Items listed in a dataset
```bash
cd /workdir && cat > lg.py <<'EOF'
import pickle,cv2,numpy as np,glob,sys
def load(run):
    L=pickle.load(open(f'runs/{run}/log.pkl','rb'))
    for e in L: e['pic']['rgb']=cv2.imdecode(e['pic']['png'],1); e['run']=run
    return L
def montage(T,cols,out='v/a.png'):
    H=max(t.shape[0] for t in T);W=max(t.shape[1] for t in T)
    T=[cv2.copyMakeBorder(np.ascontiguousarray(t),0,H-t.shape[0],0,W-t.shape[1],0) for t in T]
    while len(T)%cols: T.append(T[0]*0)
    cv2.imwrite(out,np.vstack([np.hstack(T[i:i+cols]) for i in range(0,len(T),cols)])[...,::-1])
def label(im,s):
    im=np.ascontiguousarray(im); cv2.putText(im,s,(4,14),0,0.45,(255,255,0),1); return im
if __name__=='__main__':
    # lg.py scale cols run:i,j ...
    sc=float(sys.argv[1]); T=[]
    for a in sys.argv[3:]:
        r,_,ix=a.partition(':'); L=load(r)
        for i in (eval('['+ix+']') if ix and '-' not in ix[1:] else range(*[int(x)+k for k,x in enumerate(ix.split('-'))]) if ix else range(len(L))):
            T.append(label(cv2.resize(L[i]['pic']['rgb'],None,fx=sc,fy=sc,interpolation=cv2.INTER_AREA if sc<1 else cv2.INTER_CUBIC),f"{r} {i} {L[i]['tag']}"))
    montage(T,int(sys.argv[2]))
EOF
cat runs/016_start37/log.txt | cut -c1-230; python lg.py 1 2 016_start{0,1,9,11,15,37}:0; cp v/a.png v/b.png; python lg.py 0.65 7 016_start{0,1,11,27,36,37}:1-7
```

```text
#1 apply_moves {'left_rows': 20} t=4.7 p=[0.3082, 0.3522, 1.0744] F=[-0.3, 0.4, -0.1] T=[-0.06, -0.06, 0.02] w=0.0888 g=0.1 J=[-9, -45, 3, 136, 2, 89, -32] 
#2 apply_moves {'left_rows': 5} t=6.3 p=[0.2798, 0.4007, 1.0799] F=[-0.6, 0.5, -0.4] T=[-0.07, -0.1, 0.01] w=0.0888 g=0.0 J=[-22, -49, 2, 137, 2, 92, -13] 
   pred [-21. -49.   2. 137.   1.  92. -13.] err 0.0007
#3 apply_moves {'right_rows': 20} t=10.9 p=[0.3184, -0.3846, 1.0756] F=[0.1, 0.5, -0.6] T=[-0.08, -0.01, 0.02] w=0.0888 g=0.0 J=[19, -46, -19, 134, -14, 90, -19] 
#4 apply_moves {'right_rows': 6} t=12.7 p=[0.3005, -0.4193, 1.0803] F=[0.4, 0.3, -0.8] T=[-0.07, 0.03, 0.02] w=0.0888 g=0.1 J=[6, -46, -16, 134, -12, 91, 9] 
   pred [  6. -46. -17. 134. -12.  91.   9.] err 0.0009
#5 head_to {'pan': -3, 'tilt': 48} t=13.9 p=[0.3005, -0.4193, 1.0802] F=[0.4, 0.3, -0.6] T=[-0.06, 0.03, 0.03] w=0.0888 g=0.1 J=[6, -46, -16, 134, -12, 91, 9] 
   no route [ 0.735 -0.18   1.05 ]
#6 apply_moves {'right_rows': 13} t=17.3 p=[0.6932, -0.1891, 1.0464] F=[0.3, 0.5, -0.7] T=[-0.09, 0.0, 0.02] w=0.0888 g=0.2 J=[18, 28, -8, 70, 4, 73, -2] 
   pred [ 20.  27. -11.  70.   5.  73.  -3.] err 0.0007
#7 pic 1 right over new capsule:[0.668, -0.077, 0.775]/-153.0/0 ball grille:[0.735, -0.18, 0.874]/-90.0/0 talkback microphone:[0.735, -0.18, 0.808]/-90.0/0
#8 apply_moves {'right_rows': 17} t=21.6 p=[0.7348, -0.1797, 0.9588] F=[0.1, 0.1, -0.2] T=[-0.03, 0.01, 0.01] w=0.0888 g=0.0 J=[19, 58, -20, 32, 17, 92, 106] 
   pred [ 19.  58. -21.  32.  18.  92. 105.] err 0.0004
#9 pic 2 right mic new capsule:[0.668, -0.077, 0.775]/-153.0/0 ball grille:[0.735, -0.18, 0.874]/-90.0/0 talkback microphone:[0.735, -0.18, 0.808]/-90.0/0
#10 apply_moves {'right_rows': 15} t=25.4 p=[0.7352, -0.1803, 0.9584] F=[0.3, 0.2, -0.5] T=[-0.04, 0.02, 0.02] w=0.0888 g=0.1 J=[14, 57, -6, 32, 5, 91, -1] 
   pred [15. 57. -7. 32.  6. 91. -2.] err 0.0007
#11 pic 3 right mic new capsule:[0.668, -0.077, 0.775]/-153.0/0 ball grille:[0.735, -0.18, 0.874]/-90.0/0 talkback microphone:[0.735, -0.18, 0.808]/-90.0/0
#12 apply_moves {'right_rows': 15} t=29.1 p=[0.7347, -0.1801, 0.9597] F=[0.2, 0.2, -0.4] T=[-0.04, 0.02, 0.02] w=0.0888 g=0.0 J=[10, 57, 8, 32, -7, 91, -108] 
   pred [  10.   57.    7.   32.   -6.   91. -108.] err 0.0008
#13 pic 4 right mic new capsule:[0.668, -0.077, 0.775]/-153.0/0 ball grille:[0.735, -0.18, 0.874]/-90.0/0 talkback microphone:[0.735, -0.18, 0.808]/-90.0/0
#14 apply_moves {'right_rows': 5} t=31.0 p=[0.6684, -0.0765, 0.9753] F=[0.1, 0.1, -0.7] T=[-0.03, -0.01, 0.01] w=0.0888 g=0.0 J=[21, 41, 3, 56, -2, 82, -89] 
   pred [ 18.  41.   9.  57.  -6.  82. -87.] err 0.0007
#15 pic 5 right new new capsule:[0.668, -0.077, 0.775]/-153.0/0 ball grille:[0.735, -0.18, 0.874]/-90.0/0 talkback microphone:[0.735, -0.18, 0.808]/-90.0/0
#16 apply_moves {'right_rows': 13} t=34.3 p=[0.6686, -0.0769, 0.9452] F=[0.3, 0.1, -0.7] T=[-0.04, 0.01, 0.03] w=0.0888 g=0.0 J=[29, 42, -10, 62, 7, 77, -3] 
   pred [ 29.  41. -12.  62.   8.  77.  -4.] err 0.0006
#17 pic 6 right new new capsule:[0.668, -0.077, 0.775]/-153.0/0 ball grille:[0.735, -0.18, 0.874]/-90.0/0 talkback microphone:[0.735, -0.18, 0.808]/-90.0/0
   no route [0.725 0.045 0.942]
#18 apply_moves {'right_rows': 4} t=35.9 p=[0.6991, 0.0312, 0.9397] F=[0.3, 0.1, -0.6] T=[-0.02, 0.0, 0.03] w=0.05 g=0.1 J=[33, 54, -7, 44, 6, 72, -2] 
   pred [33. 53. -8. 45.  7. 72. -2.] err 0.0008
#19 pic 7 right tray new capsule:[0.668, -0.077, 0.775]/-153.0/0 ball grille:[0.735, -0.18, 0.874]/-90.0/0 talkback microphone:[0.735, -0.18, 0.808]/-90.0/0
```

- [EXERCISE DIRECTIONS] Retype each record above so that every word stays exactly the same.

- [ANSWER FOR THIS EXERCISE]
```bash
cd /workdir && cat > lg.py <<'EOF'
import pickle,cv2,numpy as np,glob,sys
def load(run):
    L=pickle.load(open(f'runs/{run}/log.pkl','rb'))
    for e in L: e['pic']['rgb']=cv2.imdecode(e['pic']['png'],1); e['run']=run
    return L
def montage(T,cols,out='v/a.png'):
    H=max(t.shape[0] for t in T);W=max(t.shape[1] for t in T)
    T=[cv2.copyMakeBorder(np.ascontiguousarray(t),0,H-t.shape[0],0,W-t.shape[1],0) for t in T]
    while len(T)%cols: T.append(T[0]*0)
    cv2.imwrite(out,np.vstack([np.hstack(T[i:i+cols]) for i in range(0,len(T),cols)])[...,::-1])
def label(im,s):
    im=np.ascontiguousarray(im); cv2.putText(im,s,(4,14),0,0.45,(255,255,0),1); return im
if __name__=='__main__':
    # lg.py scale cols run:i,j ...
    sc=float(sys.argv[1]); T=[]
    for a in sys.argv[3:]:
        r,_,ix=a.partition(':'); L=load(r)
        for i in (eval('['+ix+']') if ix and '-' not in ix[1:] else range(*[int(x)+k for k,x in enumerate(ix.split('-'))]) if ix else range(len(L))):
            T.append(label(cv2.resize(L[i]['pic']['rgb'],None,fx=sc,fy=sc,interpolation=cv2.INTER_AREA if sc<1 else cv2.INTER_CUBIC),f"{r} {i} {L[i]['tag']}"))
    montage(T,int(sys.argv[2]))
EOF
cat runs/016_start37/log.txt | cut -c1-230; python lg.py 1 2 016_start{0,1,9,11,15,37}:0; cp v/a.png v/b.png; python lg.py 0.65 7 016_start{0,1,11,27,36,37}:1-7
```

```text
#1 apply_moves {'left_rows': 20} t=4.7 p=[0.3082, 0.3522, 1.0744] F=[-0.3, 0.4, -0.1] T=[-0.06, -0.06, 0.02] w=0.0888 g=0.1 J=[-9, -45, 3, 136, 2, 89, -32] 
#2 apply_moves {'left_rows': 5} t=6.3 p=[0.2798, 0.4007, 1.0799] F=[-0.6, 0.5, -0.4] T=[-0.07, -0.1, 0.01] w=0.0888 g=0.0 J=[-22, -49, 2, 137, 2, 92, -13] 
   pred [-21. -49.   2. 137.   1.  92. -13.] err 0.0007
#3 apply_moves {'right_rows': 20} t=10.9 p=[0.3184, -0.3846, 1.0756] F=[0.1, 0.5, -0.6] T=[-0.08, -0.01, 0.02] w=0.0888 g=0.0 J=[19, -46, -19, 134, -14, 90, -19] 
#4 apply_moves {'right_rows': 6} t=12.7 p=[0.3005, -0.4193, 1.0803] F=[0.4, 0.3, -0.8] T=[-0.07, 0.03, 0.02] w=0.0888 g=0.1 J=[6, -46, -16, 134, -12, 91, 9] 
   pred [  6. -46. -17. 134. -12.  91.   9.] err 0.0009
#5 head_to {'pan': -3, 'tilt': 48} t=13.9 p=[0.3005, -0.4193, 1.0802] F=[0.4, 0.3, -0.6] T=[-0.06, 0.03, 0.03] w=0.0888 g=0.1 J=[6, -46, -16, 134, -12, 91, 9] 
   no route [ 0.735 -0.18   1.05 ]
#6 apply_moves {'right_rows': 13} t=17.3 p=[0.6932, -0.1891, 1.0464] F=[0.3, 0.5, -0.7] T=[-0.09, 0.0, 0.02] w=0.0888 g=0.2 J=[18, 28, -8, 70, 4, 73, -2] 
   pred [ 20.  27. -11.  70.   5.  73.  -3.] err 0.0007
#7 pic 1 right over new capsule:[0.668, -0.077, 0.775]/-153.0/0 ball grille:[0.735, -0.18, 0.874]/-90.0/0 talkback microphone:[0.735, -0.18, 0.808]/-90.0/0
#8 apply_moves {'right_rows': 17} t=21.6 p=[0.7348, -0.1797, 0.9588] F=[0.1, 0.1, -0.2] T=[-0.03, 0.01, 0.01] w=0.0888 g=0.0 J=[19, 58, -20, 32, 17, 92, 106] 
   pred [ 19.  58. -21.  32.  18.  92. 105.] err 0.0004
#9 pic 2 right mic new capsule:[0.668, -0.077, 0.775]/-153.0/0 ball grille:[0.735, -0.18, 0.874]/-90.0/0 talkback microphone:[0.735, -0.18, 0.808]/-90.0/0
#10 apply_moves {'right_rows': 15} t=25.4 p=[0.7352, -0.1803, 0.9584] F=[0.3, 0.2, -0.5] T=[-0.04, 0.02, 0.02] w=0.0888 g=0.1 J=[14, 57, -6, 32, 5, 91, -1] 
   pred [15. 57. -7. 32.  6. 91. -2.] err 0.0007
#11 pic 3 right mic new capsule:[0.668, -0.077, 0.775]/-153.0/0 ball grille:[0.735, -0.18, 0.874]/-90.0/0 talkback microphone:[0.735, -0.18, 0.808]/-90.0/0
#12 apply_moves {'right_rows': 15} t=29.1 p=[0.7347, -0.1801, 0.9597] F=[0.2, 0.2, -0.4] T=[-0.04, 0.02, 0.02] w=0.0888 g=0.0 J=[10, 57, 8, 32, -7, 91, -108] 
   pred [  10.   57.    7.   32.   -6.   91. -108.] err 0.0008
#13 pic 4 right mic new capsule:[0.668, -0.077, 0.775]/-153.0/0 ball grille:[0.735, -0.18, 0.874]/-90.0/0 talkback microphone:[0.735, -0.18, 0.808]/-90.0/0
#14 apply_moves {'right_rows': 5} t=31.0 p=[0.6684, -0.0765, 0.9753] F=[0.1, 0.1, -0.7] T=[-0.03, -0.01, 0.01] w=0.0888 g=0.0 J=[21, 41, 3, 56, -2, 82, -89] 
   pred [ 18.  41.   9.  57.  -6.  82. -87.] err 0.0007
#15 pic 5 right new new capsule:[0.668, -0.077, 0.775]/-153.0/0 ball grille:[0.735, -0.18, 0.874]/-90.0/0 talkback microphone:[0.735, -0.18, 0.808]/-90.0/0
#16 apply_moves {'right_rows': 13} t=34.3 p=[0.6686, -0.0769, 0.9452] F=[0.3, 0.1, -0.7] T=[-0.04, 0.01, 0.03] w=0.0888 g=0.0 J=[29, 42, -10, 62, 7, 77, -3] 
   pred [ 29.  41. -12.  62.   8.  77.  -4.] err 0.0006
#17 pic 6 right new new capsule:[0.668, -0.077, 0.775]/-153.0/0 ball grille:[0.735, -0.18, 0.874]/-90.0/0 talkback microphone:[0.735, -0.18, 0.808]/-90.0/0
   no route [0.725 0.045 0.942]
#18 apply_moves {'right_rows': 4} t=35.9 p=[0.6991, 0.0312, 0.9397] F=[0.3, 0.1, -0.6] T=[-0.02, 0.0, 0.03] w=0.05 g=0.1 J=[33, 54, -7, 44, 6, 72, -2] 
   pred [33. 53. -8. 45.  7. 72. -2.] err 0.0008
#19 pic 7 right tray new capsule:[0.668, -0.077, 0.775]/-153.0/0 ball grille:[0.735, -0.18, 0.874]/-90.0/0 talkback microphone:[0.735, -0.18, 0.808]/-90.0/0
```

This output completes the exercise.